Allied Blenders & Distillers
- Company type: Public
- Traded as: NSE: ABDL; BSE: 544203;
- Industry: Alcoholic beverages
- Founded: 1988
- Founder: Kishore Rajaram Chhabria
- Headquarters: Mumbai, Maharashtra, India
- Area served: Worldwide
- Key people: Kishore Chhabria, (Chairman), Shekhar Ramamurthy (Executive Deputy Chairman)
- Products: Vodka Brandy Blended Whiskey Rum IMFL Spirits Gin
- Brands: Officer's Choice Zoya
- Revenue: ₹7,196 crore (US$850 million) (FY22)
- Website: www.abdindia.com

= Allied Blenders & Distillers =

Indian-made foreign liquor company

Allied Blenders & Distillers (commonly referred to as ABD) is an Indian-made foreign liquor company, headquartered in Mumbai, India. It is a major distributor of whiskey, rum, vodka, brandy and other spirits, and exports to 22 countries around the world.

== History ==
Allied Blenders & Distillers was founded by Kishore Rajaram Chhabria in 1988 in Kolkata. Prior to this, Chhabria held the position of managing director at Shaw Wallace, a Kolkata-based Indian manufacturer production company. He noticed that the prominent frontline brands were receiving all the recognition and, in an effort to revive lesser-known names, he founded a new part of the business in Delhi and produced a new whisky.

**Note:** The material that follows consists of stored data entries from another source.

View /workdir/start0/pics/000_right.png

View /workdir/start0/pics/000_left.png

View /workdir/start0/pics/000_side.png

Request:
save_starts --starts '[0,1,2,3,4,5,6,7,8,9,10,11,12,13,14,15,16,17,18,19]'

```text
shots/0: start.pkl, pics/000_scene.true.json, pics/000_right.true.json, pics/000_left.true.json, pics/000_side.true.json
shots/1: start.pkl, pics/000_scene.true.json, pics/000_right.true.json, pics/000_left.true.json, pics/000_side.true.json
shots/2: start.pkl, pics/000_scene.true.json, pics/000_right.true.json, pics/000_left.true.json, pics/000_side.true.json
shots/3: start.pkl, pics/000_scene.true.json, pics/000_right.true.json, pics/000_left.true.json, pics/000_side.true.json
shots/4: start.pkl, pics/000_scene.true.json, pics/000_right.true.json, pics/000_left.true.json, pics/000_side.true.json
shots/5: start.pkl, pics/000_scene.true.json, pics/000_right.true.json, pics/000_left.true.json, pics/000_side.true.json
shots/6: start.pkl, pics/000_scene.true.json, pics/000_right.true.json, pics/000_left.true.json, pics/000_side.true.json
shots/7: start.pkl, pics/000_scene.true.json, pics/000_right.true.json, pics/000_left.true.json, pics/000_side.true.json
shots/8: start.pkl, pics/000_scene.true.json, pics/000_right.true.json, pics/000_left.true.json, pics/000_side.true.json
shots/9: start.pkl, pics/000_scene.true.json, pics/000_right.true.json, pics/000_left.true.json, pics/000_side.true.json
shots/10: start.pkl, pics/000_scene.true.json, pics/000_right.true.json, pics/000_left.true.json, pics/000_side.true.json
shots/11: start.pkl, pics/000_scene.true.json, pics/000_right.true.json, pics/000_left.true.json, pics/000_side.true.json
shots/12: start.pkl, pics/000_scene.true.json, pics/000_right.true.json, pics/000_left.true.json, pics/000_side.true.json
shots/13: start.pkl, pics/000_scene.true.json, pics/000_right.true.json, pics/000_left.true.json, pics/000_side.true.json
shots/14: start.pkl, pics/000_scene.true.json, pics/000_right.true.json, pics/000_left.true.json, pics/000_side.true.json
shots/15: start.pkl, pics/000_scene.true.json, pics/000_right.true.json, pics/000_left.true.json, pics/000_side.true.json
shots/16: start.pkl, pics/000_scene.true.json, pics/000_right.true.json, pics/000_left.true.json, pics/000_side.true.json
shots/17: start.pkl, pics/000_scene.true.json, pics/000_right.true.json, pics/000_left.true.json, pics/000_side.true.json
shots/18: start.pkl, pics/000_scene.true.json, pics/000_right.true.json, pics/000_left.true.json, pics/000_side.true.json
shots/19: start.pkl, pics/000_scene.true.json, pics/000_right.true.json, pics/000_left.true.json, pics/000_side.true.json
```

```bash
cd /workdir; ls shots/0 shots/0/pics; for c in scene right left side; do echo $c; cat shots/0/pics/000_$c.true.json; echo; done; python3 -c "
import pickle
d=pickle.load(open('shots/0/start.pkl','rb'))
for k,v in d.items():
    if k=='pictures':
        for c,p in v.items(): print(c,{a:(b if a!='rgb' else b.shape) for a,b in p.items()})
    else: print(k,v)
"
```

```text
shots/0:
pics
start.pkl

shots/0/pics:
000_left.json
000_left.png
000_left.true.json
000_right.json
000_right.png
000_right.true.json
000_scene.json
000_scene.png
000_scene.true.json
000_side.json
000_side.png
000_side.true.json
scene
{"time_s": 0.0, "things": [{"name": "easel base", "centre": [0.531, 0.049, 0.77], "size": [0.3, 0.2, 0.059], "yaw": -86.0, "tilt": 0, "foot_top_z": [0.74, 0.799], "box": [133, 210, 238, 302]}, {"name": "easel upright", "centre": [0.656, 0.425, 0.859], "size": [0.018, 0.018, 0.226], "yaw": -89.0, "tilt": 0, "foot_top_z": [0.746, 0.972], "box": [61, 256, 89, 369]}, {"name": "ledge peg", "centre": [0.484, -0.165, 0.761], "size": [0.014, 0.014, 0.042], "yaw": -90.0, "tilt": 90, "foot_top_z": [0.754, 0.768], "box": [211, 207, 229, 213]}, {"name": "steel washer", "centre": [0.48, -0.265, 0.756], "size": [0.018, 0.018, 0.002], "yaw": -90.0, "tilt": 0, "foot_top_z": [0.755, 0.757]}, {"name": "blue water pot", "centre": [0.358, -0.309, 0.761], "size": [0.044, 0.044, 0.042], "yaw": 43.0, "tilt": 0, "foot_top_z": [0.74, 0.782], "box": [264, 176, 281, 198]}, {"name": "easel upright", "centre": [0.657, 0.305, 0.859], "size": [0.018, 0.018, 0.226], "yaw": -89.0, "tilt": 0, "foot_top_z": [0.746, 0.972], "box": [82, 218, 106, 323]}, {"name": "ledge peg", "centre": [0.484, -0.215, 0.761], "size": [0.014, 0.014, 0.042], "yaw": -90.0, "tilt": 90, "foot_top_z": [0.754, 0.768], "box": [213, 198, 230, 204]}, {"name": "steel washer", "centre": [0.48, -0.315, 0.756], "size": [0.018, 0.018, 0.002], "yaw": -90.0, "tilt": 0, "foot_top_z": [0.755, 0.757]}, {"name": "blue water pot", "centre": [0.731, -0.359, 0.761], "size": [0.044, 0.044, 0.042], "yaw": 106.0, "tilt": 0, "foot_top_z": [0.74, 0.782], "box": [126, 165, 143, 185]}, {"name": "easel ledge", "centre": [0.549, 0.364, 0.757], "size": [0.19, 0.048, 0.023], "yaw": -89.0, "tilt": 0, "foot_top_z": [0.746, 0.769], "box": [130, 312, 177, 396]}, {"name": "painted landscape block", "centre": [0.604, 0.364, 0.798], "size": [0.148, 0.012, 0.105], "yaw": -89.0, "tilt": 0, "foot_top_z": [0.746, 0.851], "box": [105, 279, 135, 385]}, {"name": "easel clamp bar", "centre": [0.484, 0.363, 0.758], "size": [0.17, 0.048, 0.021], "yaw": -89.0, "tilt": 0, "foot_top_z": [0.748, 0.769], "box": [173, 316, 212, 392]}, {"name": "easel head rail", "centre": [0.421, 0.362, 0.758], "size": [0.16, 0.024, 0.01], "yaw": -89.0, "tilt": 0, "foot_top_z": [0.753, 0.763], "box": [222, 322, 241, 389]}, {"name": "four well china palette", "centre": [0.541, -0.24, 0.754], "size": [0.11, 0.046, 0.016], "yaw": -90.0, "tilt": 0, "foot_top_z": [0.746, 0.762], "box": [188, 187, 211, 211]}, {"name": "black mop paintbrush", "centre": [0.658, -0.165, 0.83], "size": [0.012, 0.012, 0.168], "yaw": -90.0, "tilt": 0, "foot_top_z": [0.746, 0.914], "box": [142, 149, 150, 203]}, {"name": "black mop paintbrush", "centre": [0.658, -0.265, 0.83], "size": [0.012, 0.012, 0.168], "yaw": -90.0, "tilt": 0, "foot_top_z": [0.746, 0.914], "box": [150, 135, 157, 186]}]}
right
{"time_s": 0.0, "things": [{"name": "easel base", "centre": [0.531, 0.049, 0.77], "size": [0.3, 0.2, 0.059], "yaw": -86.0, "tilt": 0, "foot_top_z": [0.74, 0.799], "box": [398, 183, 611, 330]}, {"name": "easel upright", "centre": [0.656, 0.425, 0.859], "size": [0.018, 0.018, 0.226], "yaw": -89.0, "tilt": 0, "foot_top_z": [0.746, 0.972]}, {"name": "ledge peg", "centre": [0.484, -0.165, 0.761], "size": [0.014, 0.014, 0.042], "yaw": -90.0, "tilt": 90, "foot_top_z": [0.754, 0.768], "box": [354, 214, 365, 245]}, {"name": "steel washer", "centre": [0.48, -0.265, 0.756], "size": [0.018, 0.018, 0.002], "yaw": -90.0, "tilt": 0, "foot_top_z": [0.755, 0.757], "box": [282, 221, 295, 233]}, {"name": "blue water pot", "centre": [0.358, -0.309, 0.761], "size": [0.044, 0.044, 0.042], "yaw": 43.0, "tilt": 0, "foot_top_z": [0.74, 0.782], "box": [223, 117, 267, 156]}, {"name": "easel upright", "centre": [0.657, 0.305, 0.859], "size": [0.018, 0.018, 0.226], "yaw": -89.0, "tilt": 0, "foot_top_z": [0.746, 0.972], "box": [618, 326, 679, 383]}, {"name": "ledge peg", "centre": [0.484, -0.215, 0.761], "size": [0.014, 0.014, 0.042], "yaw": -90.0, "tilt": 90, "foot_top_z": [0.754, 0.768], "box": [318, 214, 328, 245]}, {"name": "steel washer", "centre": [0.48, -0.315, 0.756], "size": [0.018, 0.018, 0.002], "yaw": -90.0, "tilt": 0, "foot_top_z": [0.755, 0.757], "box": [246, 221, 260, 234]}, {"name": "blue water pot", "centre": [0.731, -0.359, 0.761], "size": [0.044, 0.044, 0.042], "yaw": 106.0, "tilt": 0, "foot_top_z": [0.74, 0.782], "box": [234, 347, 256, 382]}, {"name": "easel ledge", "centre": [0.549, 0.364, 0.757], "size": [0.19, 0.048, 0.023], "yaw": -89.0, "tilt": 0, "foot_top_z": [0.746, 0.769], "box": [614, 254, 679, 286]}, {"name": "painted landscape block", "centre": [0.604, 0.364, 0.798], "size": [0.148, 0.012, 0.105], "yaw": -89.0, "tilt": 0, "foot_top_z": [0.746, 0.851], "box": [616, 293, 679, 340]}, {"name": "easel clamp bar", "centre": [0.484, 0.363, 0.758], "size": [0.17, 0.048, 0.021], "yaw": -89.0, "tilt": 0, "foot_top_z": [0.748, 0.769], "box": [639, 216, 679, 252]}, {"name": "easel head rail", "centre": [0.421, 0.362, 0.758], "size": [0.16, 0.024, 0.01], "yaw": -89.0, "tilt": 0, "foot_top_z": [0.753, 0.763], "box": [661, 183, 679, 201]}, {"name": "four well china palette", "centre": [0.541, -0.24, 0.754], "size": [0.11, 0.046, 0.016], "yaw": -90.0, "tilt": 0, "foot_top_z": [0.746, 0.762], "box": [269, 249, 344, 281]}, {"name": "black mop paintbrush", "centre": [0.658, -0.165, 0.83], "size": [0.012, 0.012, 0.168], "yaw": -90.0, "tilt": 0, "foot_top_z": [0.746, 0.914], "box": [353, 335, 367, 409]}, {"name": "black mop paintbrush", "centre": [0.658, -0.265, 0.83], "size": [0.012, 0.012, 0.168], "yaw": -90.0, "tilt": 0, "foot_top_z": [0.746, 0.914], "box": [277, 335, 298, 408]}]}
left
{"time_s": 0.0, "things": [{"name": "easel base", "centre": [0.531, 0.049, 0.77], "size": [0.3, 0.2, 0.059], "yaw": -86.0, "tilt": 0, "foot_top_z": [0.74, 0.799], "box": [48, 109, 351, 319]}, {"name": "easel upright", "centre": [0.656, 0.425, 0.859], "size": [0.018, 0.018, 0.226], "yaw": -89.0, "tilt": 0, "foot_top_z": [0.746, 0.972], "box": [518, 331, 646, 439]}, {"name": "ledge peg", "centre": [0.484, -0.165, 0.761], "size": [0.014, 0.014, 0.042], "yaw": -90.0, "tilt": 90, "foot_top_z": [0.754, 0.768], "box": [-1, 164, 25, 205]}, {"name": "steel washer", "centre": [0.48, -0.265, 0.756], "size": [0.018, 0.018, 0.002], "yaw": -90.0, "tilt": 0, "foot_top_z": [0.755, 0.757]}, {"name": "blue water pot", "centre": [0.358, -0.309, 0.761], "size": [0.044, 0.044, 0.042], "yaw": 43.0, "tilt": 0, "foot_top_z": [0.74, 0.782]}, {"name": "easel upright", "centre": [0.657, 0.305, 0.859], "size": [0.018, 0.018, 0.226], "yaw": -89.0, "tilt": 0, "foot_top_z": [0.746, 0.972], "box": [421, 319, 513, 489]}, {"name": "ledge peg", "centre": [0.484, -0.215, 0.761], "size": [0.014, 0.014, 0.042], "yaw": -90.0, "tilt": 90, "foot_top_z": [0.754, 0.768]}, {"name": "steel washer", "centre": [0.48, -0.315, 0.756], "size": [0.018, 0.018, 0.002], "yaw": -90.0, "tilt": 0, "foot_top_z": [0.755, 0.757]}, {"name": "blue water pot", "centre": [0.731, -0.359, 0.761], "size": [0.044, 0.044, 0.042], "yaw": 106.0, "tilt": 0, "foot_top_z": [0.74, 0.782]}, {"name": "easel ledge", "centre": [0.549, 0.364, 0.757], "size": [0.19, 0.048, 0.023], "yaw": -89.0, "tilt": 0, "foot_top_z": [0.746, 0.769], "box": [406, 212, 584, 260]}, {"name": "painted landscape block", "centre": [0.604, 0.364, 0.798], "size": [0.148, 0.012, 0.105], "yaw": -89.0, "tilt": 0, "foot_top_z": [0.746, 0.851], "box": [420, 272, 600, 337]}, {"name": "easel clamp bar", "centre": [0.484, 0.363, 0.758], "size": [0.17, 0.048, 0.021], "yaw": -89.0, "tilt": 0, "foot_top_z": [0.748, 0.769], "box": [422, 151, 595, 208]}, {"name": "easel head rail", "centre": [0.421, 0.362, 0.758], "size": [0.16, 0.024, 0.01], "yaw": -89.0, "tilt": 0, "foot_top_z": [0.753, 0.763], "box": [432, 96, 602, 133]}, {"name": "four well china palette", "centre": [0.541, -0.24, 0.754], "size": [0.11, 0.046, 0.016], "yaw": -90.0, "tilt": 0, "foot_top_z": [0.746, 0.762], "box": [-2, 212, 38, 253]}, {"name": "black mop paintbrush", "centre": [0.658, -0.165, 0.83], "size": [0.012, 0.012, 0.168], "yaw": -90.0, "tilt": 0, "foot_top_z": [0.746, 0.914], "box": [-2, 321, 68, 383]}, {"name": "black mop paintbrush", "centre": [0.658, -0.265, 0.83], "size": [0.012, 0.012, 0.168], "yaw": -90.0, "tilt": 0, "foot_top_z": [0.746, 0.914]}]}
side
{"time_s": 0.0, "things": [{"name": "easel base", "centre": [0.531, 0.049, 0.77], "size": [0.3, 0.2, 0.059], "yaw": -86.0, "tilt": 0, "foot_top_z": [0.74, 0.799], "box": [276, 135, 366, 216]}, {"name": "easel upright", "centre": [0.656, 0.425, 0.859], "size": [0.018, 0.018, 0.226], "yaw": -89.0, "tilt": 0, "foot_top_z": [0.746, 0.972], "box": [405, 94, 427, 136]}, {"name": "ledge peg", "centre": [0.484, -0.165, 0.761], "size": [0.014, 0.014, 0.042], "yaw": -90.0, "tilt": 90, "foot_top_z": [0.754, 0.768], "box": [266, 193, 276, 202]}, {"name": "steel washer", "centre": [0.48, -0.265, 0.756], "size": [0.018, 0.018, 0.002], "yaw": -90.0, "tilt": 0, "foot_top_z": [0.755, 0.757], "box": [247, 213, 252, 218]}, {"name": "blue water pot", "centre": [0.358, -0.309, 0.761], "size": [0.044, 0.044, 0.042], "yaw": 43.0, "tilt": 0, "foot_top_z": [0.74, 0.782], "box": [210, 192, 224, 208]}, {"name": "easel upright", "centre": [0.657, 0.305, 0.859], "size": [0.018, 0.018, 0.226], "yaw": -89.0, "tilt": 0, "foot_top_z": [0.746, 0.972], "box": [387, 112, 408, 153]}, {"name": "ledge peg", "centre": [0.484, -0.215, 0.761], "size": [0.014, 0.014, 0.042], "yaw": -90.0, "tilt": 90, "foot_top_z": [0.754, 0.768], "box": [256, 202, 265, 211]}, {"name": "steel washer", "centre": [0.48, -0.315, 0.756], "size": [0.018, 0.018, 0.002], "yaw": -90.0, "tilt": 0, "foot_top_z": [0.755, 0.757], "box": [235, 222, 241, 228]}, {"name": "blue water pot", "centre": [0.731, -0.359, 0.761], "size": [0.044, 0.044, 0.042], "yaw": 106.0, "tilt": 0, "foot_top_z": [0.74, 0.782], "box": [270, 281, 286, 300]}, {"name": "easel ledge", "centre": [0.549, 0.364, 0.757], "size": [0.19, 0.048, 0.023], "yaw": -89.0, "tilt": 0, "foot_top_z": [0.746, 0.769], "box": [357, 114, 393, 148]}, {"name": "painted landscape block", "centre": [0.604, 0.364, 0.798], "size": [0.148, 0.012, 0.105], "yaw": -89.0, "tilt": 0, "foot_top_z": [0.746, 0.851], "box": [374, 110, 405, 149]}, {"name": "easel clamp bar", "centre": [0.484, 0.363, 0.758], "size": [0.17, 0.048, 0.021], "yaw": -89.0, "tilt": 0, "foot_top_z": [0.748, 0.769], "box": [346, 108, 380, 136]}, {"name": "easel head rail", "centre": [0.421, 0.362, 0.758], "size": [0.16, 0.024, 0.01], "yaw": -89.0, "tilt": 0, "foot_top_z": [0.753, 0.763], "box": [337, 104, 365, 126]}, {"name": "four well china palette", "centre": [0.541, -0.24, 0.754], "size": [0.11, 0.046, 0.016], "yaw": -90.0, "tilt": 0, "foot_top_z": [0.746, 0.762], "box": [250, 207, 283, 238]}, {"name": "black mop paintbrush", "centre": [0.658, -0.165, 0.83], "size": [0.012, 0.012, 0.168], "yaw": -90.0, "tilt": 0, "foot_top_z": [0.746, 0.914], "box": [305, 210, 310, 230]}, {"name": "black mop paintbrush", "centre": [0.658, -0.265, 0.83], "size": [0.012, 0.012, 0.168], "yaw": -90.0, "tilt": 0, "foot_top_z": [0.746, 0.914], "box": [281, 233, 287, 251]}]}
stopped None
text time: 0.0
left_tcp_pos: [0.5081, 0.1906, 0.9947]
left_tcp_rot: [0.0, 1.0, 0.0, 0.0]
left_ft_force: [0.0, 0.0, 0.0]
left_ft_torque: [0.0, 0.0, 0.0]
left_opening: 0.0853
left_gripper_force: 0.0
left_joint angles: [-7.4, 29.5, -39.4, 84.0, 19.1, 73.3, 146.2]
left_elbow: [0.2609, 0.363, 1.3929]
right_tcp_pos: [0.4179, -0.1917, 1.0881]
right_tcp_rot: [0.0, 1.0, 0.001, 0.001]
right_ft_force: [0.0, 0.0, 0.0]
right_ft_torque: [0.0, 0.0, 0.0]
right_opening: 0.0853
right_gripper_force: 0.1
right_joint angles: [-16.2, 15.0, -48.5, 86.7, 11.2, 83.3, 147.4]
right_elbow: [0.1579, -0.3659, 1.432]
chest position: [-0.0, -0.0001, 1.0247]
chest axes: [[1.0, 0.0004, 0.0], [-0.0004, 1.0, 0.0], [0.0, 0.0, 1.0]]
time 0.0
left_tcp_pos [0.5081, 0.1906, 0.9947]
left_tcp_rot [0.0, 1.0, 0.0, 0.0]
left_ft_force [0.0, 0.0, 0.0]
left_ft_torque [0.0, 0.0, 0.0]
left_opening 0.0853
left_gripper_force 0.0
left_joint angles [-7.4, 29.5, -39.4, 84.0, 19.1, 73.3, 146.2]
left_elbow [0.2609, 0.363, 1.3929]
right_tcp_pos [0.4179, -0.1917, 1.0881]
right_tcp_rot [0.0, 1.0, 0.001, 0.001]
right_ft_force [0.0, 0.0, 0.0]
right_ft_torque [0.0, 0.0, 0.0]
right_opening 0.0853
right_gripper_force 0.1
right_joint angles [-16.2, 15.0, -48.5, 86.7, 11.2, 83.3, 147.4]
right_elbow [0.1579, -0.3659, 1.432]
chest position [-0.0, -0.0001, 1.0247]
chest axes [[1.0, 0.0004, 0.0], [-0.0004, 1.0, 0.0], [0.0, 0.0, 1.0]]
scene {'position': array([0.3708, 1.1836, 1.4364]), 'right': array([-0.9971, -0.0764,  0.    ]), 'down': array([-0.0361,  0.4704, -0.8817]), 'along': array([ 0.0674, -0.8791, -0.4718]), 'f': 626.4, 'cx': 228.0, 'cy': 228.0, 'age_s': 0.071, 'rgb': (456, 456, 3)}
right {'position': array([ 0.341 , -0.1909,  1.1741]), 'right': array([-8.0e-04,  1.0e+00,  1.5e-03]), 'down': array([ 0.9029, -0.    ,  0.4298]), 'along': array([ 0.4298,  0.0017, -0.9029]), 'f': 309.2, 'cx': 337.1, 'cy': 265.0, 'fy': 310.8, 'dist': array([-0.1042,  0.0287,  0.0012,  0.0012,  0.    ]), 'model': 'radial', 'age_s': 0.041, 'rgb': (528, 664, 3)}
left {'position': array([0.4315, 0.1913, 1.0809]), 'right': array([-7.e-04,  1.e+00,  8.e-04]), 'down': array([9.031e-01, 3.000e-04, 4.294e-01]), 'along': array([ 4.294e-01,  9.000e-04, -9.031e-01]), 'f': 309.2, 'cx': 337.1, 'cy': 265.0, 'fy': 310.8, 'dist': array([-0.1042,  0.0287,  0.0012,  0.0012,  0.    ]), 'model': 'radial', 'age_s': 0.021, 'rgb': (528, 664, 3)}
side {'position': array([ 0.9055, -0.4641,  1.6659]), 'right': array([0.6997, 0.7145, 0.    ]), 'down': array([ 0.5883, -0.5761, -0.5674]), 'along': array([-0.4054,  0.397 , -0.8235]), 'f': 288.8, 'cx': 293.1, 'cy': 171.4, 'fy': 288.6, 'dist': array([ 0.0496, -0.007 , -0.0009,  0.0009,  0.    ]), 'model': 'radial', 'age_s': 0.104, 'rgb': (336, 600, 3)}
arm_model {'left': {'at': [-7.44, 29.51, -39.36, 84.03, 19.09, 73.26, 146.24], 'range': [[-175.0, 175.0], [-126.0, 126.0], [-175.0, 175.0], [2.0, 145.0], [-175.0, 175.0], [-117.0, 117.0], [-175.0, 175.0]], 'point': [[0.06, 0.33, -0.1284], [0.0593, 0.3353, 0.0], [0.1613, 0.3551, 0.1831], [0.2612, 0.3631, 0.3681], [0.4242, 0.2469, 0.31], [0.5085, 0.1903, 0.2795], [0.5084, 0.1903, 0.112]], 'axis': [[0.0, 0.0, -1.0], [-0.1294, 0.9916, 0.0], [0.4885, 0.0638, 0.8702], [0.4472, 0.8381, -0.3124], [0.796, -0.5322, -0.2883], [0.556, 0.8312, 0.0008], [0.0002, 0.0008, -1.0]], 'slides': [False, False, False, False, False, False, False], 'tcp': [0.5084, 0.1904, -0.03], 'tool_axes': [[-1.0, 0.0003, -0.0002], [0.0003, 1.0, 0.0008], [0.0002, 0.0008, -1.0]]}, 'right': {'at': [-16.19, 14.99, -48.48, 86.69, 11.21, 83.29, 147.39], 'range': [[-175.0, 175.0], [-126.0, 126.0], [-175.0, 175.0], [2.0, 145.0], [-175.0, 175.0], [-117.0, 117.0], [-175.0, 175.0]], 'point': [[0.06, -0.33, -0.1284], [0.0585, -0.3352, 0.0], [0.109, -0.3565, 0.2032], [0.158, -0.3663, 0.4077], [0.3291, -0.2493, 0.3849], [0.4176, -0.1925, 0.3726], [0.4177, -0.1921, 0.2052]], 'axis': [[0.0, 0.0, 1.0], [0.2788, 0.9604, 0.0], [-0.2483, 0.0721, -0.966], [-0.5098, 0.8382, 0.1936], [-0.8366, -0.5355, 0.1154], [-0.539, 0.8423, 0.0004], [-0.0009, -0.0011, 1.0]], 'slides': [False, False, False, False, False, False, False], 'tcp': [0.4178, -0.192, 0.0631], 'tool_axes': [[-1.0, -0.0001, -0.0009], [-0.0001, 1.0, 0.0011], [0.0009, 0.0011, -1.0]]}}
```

The first brand of the company brand was Officer's Choice.

In 2010, ABD added a rum entitled Jolly Roger to its offerings, creating its own space in the rum market. The following year, in 2011, ABD made its foray into the deluxe whisky sector with the launch of Officer's Choice Blue.

In 2012, the company launched Officer's Choice Blue in Delhi. In 2013, ABD launched Kyron in the premium brandy sector.

In 2014, Allied Blenders & Distillers acquired 50% ownership rights in Dutch liquor major Herman Jansen's Mansion House brandy and Savoy Club whiskey.

In 2015, ABD acquired Shasta Biofuels, a Telangana-based integrated grain spirit distillery for Rs. 200 crore.

In May 2017, Officer's Choice Blue was launched in Nepal.

In July 2021, Shekhar Ramamurthy was appointed as the executive deputy chairman of ABD.

In 2022, the company launched its rum brand Jolly Roger in Rajasthan, Uttar Pradesh.

In 2024, the company entered the Gin space with Zoya Special Batch Gin in its new premium brands vertical. It is made from 100 percent grain and natural spirits, with delicate Juniper and 12 fine botanicals. The new gin will launch first in Gurgaon and will subsequently move to Maharashtra and major cities in other states of the country. A 750ml bottle of Zoya Special Batch Premium Gin will cost Rs.2200 in Maharashtra. The brand will also be available for global markets at the earliest.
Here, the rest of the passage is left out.